Un libro entre los libros


    La ingenuidad es libre. Así como en ocasiones hallas a alguien, a una mujer por ejemplo, y piensas que es así o es asao pero terminas finalmente (o fatalmente) convencido de que la guachafita es lo suyo, así te das de bruces con ciertas publicaciones, con algunos textos que te sorprenden para siempre.
    Los libros son como la gente: hay de todo. Esta verdad de Perogrullo viene a cuento por un hecho feliz, apoyado en la experiencia de lector que lo persigue a uno desde que sale el sol y hasta que se despide. Hay libros para leer con el café, libros para lecturas vespertinas, hay libros que se te meten  en los huesos y no puedes soltarlos aunque la mañana te sorprenda entre sus brazos. Los hay insufribles, opacos, sin nada para ti, y están aquellos, por supuesto, incapaces de pasar la prueba de la mesa de noche, es decir, ven correr los días apilados sobre un mueble que también será su tumba.
    Pero a veces se encuentran libros que terminan por leerlo a uno. Creo que son los imprescindibles: te guiñan un ojo en el estante de la librería o cuando clavas la vista en su primera línea. Entonces quedas atrapado. Son libros pescadores, despliegan las redes a placer y si estás hecho para ellos, escríbelo, no tienes escapatoria. En el océano de las bibliografías dan forma a una especie que trasciende, que va más allá, que domina todas las lenguas, tiempos y lugares.
    Cuando un libro puede leerte significa que puede entonces descifrarte, destejerte, darte un coñazo en la nariz. Son además libros espejo porque se paran frente a ti y registran cosas, hechos, sedimentos que te pertenecen, que están en ti, de los que no tenías ni idea. Un libro así te agarra por las pelotas y eres hombre muerto, aunque claro, semejante muerte es nada menos que una resurrección, pues ocurre ahí que te iluminas, que te tienden una emboscada poniéndote junto a lo que has sido o eres. Te encuentras, te miras de frente, te tocas los lunares y las pecas.

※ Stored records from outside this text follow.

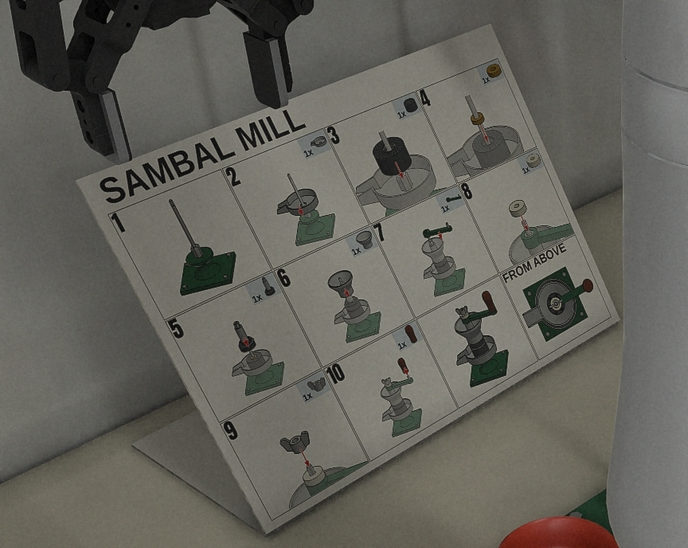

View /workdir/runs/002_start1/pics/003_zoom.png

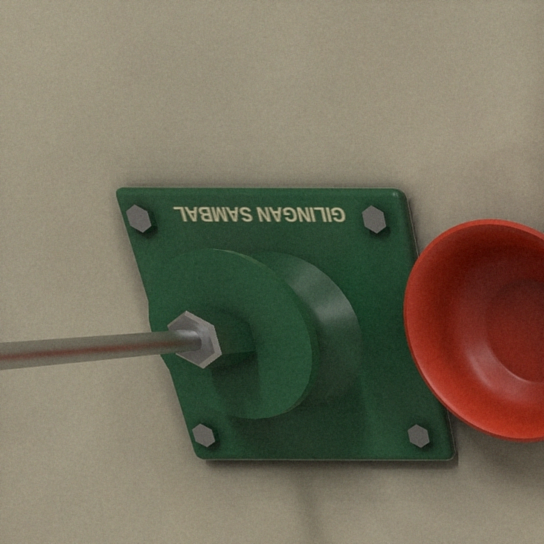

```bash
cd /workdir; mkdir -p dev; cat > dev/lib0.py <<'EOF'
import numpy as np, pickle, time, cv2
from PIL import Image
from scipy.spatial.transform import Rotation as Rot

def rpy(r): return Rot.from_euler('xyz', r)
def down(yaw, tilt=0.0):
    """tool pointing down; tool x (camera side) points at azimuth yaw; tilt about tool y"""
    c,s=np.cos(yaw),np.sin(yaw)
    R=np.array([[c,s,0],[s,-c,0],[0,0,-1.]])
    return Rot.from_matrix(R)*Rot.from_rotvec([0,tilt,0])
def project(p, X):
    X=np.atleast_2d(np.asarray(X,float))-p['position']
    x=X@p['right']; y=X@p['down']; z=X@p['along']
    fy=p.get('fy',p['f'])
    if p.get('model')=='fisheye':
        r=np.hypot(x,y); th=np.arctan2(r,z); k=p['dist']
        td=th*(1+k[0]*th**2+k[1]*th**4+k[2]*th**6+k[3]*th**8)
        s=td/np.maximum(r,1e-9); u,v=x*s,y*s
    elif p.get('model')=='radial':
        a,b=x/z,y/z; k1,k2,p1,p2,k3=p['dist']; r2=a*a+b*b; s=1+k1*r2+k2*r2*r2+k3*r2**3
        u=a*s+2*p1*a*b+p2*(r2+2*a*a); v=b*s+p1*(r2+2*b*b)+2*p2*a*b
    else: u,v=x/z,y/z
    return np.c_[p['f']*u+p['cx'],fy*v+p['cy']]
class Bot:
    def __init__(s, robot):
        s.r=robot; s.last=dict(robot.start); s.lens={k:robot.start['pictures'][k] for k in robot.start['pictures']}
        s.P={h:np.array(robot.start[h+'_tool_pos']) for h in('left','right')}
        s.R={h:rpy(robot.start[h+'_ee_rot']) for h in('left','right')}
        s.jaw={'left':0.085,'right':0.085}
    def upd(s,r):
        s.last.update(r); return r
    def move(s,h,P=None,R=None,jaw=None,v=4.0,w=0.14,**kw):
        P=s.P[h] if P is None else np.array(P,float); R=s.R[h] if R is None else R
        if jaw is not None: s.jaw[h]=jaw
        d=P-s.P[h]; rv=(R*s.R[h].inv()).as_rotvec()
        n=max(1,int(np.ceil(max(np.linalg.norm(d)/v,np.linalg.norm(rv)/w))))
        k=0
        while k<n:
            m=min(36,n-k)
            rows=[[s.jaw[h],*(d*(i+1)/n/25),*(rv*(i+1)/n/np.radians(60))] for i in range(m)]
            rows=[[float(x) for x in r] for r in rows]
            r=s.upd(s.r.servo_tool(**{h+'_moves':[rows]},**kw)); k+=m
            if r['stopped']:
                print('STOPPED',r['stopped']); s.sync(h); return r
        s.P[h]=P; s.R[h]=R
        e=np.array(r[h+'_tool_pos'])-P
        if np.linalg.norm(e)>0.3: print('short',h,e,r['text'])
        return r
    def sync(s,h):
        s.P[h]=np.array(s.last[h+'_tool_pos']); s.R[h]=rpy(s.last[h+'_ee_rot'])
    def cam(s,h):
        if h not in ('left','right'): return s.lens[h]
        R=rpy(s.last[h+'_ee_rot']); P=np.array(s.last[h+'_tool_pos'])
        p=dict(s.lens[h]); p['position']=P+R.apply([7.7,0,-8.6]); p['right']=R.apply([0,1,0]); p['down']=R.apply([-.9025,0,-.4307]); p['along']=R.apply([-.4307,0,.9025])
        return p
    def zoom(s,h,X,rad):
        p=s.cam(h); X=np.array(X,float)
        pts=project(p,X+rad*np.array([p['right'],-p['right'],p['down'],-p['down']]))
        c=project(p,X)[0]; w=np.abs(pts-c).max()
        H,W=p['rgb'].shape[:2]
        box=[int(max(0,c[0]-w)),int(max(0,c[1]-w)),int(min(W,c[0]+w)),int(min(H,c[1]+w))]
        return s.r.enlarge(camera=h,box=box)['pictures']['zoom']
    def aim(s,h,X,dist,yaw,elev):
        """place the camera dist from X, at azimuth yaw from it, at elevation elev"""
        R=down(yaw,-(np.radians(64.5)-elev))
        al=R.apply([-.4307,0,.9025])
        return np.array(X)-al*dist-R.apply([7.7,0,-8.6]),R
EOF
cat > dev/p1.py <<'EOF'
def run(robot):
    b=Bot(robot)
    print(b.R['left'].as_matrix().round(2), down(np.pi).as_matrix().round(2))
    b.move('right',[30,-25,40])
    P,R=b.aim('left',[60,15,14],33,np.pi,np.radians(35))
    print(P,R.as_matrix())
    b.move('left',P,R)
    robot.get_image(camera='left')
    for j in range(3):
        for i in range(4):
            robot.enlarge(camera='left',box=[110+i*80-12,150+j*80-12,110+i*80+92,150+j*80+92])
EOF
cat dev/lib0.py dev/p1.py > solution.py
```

    Decía Borges que él se jactaba no de los libros que había escrito (y mira que parió unos clásicos) sino de los que había leído. Creo entender bastante bien semejante afirmación. Mientras más libros hallo en mi camino, mucho más de mí soy capaz de hurgar desde el papel. Y al escudriñarme de ese modo también tropiezo con todos los hombres, me sumerjo en el género humano. Nada menos.
    Gracias a los libros me transformo en libro. Hay libros, como escribí antes, que te leen, que te releen, lo cual supone convertirte en texto, en negro sobre blanco, en grafías e imágenes mentales, en sintaxis, en puntos suspensivos, en puntos y comas, en oraciones yuxtapuestas copulativas y en significados, eso, en significados de ti mismo que ignorabas y vislumbras de repente. Libros de fuego que te marcan, libros adivinatorios, libros tiburón por sus mandíbulas, que las tienen como nadie.
    Al caminar por una librería, al meterme en una biblioteca, al abrir el ejemplar por vez primera busco exactamente eso: un indicio, la posibilidad de entrever el diálogo profundo, el cruce de miradas que quizás proponga el toma y dame que estoy esperando. Por lo general no ocurre así, pero en ocasiones obra el milagro. Ya desde los inicios, desde el primer párrafo incluso, intuyes de qué va el asunto. Puede ser buena la historia, extraordinario lo que tienes en las manos, pero no más. Terminas, llegas al punto y final  y  se acabó, baja el telón. Pero cuando ese manojo de papeles tiene el poder de desenmarañar tus jeroglíficos, si llega a suceder que observas la partitura de lo que vas siendo, tropezaste entonces con el nirvana literario. Tales son los libros que yo busco. Tal es la esperanza que me lleva a encontrarlos.